Форма звука

22
18
20
22
24
26
28
30

Предлог для встречи…

Мысли в голове взорвались все одновременно, вместе с ними пришла боль. Ему показалось, что болит все, от головы до пяток, но больше всего болела рука, словно налитая бурлящим кипятком. Он приподнялся на локтях над подушкой, нащупал у себя на предплечье тугую повязку — и сердце на секунду сделало перебой, зависнув в безвоздушном пространстве, пока Гелбрейт в липкой тошноте страха сдирал ее пальцами другой, менее пострадавшей руки — под повязкой чувствовался дренаж, оставленный на том месте, где раньше был имплант. Алое пятно поползло в стороны, но кто-то перехватил его пальцы и сердито отбросил в сторону. Вывернув голову назад, насколько позволяла подушка, Гелбрейт встретился глазами с личным врачом генерала Шепарда, Карлом Ивановичем.

— Лежите, — коротко приказал врач. — И убедительно прошу, не трогайте повязки. Вы затрудняете мне работу.
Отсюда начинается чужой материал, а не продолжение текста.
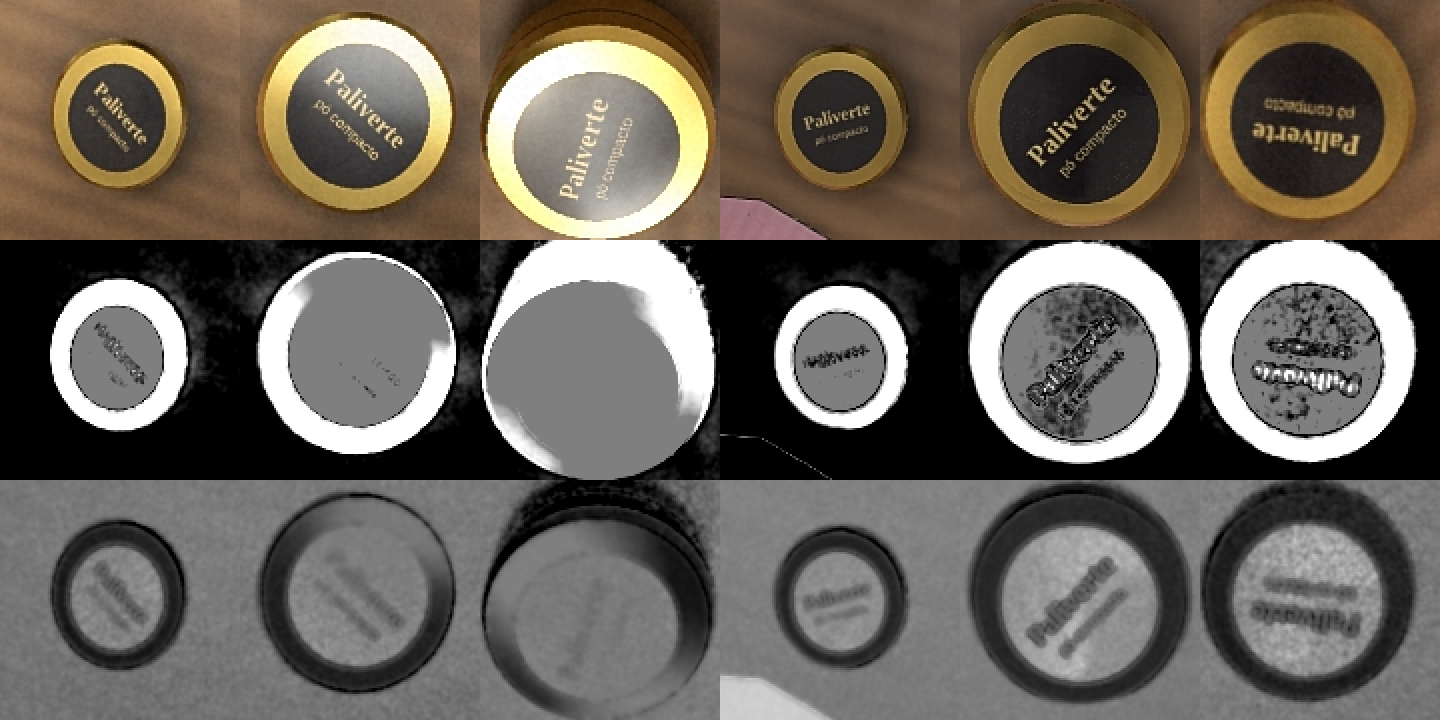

Гелбрейт помолчал, собираясь с мыслями.

— Клинт жив?

— Вашими стараниями. Удивили вы нас, Сережа, честное слово. И испугали.

Пальцы Карла Ивановича воткнули ему шприц в катетер на сгибе руки, надавили поршень, впустивший в кровь что-то еще более горячее и мгновенно прокатившееся по телу. После короткого головокружения дерганье под дренажем перешло в тупое похныкивание нервов, виски отпустило, хотя зрение осталось мутным. Карл Иванович начал подключать к катетеру капельницу, пакет с жидкостью болтался на стойке над его головой, как дамоклов меч.

— Где генерал? — с трудом выдавил Гелбрейт.

Карл Иванович кивком головы указал за изголовье кровати, куда Гелбрейт повернуть голову не мог, и Шепарду пришлось перейти и встать так, чтобы его можно было видеть.

Выглядел генерал как всегда деловито и бодро, только вместо формы под медицинским халатом, который он придерживал на плечах, были простой гражданский пиджак синего цвета и белые брюки. Случайно или нет, но одежда совпадала с цветами Мумбаев.

— Сэр, — начал Гелбрейт, приподнявшись над подушкой, и осекся, бросил взгляд на врача, который продолжал заниматься капельницей — подвешенных флаконов стало два, и они смешивались где-то на уровне середины.

— Можно оставить нас наедине? — попросил генерал, поворачиваясь к Карлу Ивановичу. — Пять минут.

Судя по выражению лица, Карл Иванович не одобрял ни пяти минут, ни двух, однако без слов оставил капельницу и удалился, предварительно взглянув на циферблат на стене.

Гелбрейт смотрел ему в спину и думал о том, что нет таких слов, которые можно использовать для того, что он должен сейчас сказать. Не существует в природе.

Генерал переставил к кровати стул, сел на него и сцепил руки с падом в замок. Виски его серебрились сединой, и только светлый цвет волос делал ее не такой заметной на расстоянии. Шепард молчал и смотрел на Гелбрейта взглядом, который тот с трудом понимал — что он выражает? Соболезнование? Сочувствие? Торжество?

— Расследование зашло слишком далеко, — вдруг заявил генерал. — Жалею, что не отозвал вас после первого нападения.

— Вы знали о нападении? — удивился Гелбрейт.

— Имплант находился под наблюдением, — пояснил генерал. — Так что я немного более в курсе событий, чем вы думаете. Простая мера безопасности.

— Или контроля, — негромко сказал Гелбрейт, глядя перед собой.

— Или контроля, — не стал спорить Шепард. — Извиняться не буду.